— Я тоже, — сказала она.
Я благоразумно прервал разговор.
Неслыханные звуки наполняли ночной воздух спокойным и мирном шумом, и я с ужасом прислушивался к ним, как к дыханию чудовищного гения этого нового мира.
Чем больше я наблюдал ее, тем большее влечение я ощущал к юной электротехничке, обостренное какой-то антипатией к ней.
— Итак, — сказал я ей вдруг, — вы научно определили любовь, и теперь это дело уже никого не волнует.
— Ты ошибаешься, — ответила она мне. — Без сомнения, мы отошли от глупостей прошлой эры, и область человеческой физиологии полностью освобождена от законодательного варварства и богословских ужасов. Мы не создаем ни ложных и жестоких понятий, ни долга. Но законы, управляющие влечением тела к телу, для нас остаются таинственными. Гений рода остался таким же, каким был и будет всегда: пылким и капризным. Теперь, как и в старину, инстинкт сильнее разума. Наше преимущество перед древними не в том, что мы знаем это, а в том, что мы в этом признаемся. В нас живет сила, способная создавать миры, — желание, а ты хочешь, чтобы мы могли его регулировать. Ты хочешь от нас слишком многого. Мы уже не варвары, но мы еще не мудрецы. Общество совершенно не вмешивается в отношения между полами. Эти отношения таковы, какими могут быть: терпимы чаще всего, изредка прелестны, порой ужасны. Но не думай, товарищ, будто любовь уже никого не волнуют.
Я был не в состоянии обсуждать столь странные мысли. Я перевел разговор на характер женщин. Шерон сказала мне, между прочим, что они бывают трех родов: влюбчивые, любопытные и равнодушные. Я спросил ее, к какому же роду принадлежит она сама.
Она взглянула на меня несколько высокомерно и сказала:
— Мужчины бывают тоже нескольких родов: во-первых, — нахалы…
Эти слова показали мне ее гораздо больше моей современницей, чем это казалось до сих пор.

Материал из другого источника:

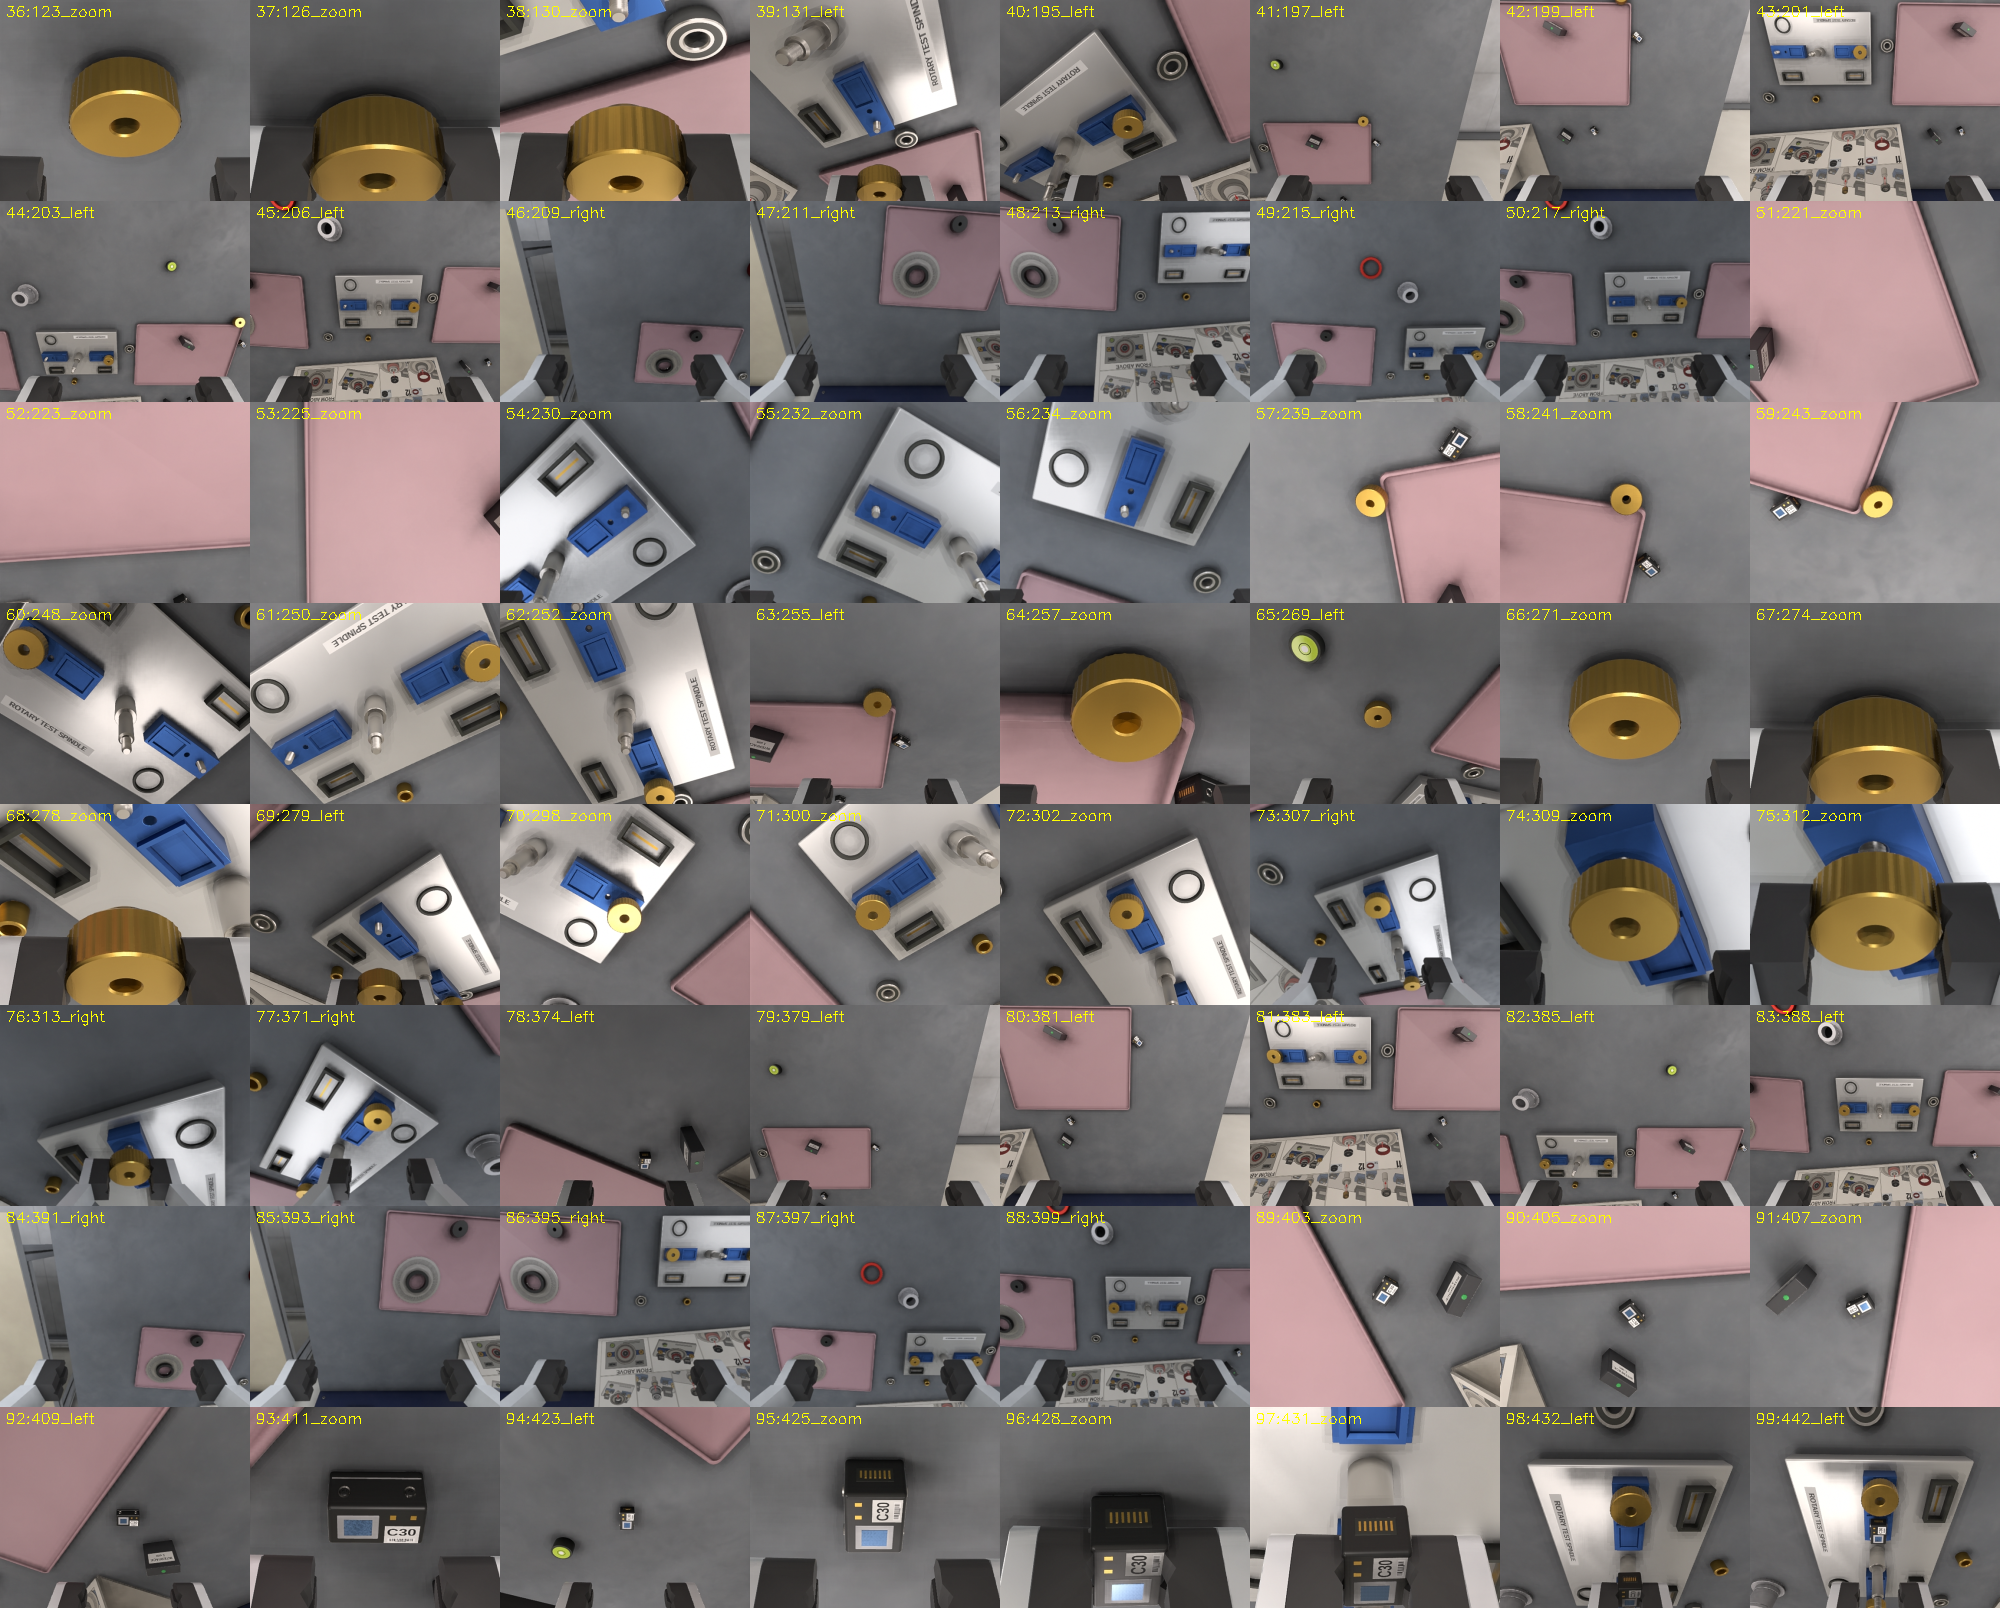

И потому я заговорил с ней языком, привычным для меня в подобных случаях. После нескольких фраз, пустых и легкомысленных, я спросил ее:
— Хотите оказать мне одну милость? Скажите мне ваше имя.
— Такого у меня нет.
Должно бить, она заметила, что мне это не понравилось, так как прибавила несколько обиженным тоном:
— По-твоему, женщина может нравиться только, когда у нее, как у старинных дам, имя святой: Маргарита, Тереза, Жанна?
— Вы мне доказываете обратное.
Я искал ее взгляда, и не находил его. Казалось, она меня не слышала. Сомнений не было: она кокетничала. Я был в восторге. Я сказал ей, что она прелестна, что я люблю ее, и повторил ей это несколько раз. Она дала мне наговориться вволю и потом спросила:
— Что это значит?
Я стал решительнее.
Она меня упрекнула за это.
— У вас манеры дикаря.
— Я вам не нравлюсь?
— Я этого не сказала.
— Шерон, Шерон, неужели вам было бы трудно…
Мы сели на скамью, осененную вязом. Я взял ее руку, поднес к губам… Вдруг я перестал видеть, перестал чувствовать и оказался лежащим; у себя в постели. Я протер глава, ослепленные утренним светом, и узнал своего лакея, который, стоя передо мной, твердил с идиотским видом:
— Уже девять часов, сударь. Вы приказали мне разбудить вас в девять. Я пришел сказать вам, сударь, что девять уже пробило.
VI
Когда Ипполит Дюфрен кончил читать, его друзья выразили ему соответственное одобрение.
Николь Ланжелье сказал, применяя к нему слова Крита я Триефону.
— Ты спал, как будто на белом камне, среди призрачного народа, потому что такой длинный сон приснился тебе в точение одной короткой ночи.
— Мало вероятия, — сказал Жозефин Леклерк, — что будущее таково, каким его видели вы. Я не желаю наступления социализма, но и не боюсь его. Коллективизм, находясь у власти, будет совсем иным, чем мы его воображаем. Кто это сказал, мысленно возвращаясь к временам Константина и первых побед церкви: «Христианство торжествует. Но торжествует оно на условиях, которые жизнь ставит всем политическим и религиозным партиям. Все они, какими бы они ни были, испытывают такие коренные изменения в процессе борьбы, что после победы от них уже не остается ничего, кроме имени и нескольких символов их утраченной мысли».